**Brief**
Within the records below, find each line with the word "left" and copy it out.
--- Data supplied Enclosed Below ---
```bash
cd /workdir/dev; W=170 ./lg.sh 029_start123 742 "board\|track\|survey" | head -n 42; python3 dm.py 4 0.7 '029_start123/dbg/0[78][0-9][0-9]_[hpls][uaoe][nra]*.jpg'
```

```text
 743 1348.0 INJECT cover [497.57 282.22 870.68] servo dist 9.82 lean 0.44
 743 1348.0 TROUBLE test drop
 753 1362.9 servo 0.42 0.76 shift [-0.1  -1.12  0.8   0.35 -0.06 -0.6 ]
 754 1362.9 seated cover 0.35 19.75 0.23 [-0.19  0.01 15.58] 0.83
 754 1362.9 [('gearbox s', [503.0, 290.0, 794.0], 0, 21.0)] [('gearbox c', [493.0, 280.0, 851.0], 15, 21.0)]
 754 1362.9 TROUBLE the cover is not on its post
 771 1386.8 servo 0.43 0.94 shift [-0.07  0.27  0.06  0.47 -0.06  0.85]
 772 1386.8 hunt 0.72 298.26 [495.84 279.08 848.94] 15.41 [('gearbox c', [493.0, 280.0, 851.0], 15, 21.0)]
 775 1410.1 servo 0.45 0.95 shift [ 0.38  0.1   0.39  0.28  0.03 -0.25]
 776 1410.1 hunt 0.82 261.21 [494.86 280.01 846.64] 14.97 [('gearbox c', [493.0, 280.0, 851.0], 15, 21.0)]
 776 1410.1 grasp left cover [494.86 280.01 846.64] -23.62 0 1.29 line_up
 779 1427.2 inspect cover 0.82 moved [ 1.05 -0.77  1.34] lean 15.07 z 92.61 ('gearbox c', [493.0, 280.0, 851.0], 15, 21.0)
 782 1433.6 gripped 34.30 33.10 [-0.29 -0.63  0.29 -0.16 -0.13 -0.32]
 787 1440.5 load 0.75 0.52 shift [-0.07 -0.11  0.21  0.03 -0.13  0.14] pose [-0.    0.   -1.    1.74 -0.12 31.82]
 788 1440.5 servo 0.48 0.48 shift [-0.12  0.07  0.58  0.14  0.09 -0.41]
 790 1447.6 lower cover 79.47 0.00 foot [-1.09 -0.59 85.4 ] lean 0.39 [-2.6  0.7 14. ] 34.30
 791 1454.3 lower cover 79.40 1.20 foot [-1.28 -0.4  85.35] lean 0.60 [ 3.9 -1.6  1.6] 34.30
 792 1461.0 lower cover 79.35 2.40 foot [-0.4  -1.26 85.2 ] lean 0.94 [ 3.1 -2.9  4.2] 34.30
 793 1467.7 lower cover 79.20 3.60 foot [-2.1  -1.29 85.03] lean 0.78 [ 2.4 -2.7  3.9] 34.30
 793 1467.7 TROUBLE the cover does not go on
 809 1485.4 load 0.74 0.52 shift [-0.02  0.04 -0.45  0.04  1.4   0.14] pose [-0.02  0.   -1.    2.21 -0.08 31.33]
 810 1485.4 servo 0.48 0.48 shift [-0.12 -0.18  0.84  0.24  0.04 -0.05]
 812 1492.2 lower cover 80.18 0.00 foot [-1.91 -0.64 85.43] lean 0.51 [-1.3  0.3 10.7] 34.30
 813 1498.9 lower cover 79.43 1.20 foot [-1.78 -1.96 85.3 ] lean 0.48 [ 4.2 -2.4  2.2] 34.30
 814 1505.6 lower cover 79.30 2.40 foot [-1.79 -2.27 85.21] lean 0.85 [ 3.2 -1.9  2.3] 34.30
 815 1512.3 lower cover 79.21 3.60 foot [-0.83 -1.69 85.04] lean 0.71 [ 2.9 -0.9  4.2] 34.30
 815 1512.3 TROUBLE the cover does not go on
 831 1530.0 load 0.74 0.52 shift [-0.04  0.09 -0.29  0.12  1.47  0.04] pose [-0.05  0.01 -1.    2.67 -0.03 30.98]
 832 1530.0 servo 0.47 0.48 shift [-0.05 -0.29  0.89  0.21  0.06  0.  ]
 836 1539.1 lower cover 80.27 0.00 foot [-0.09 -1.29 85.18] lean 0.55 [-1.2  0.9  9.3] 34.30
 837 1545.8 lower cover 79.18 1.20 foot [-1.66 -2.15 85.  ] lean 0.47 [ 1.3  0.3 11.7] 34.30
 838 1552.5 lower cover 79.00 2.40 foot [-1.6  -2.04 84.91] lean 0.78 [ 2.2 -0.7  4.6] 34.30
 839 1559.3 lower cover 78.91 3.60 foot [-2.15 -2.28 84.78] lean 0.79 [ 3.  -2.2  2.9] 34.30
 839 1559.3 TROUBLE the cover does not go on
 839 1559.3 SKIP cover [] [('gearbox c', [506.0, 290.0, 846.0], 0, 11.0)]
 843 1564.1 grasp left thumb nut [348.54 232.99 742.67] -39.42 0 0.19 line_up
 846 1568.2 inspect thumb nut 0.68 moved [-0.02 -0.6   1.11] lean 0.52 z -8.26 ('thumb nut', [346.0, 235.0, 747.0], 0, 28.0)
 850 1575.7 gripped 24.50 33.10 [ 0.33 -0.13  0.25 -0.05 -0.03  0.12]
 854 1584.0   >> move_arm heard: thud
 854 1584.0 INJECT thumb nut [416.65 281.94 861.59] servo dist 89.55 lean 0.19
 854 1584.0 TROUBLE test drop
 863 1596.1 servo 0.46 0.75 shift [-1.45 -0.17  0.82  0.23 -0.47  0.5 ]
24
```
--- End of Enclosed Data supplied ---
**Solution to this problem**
 776 1410.1 grasp left cover [494.86 280.01 846.64] -23.62 0 1.29 line_up
 843 1564.1 grasp left thumb nut [348.54 232.99 742.67] -39.42 0 0.19 line_up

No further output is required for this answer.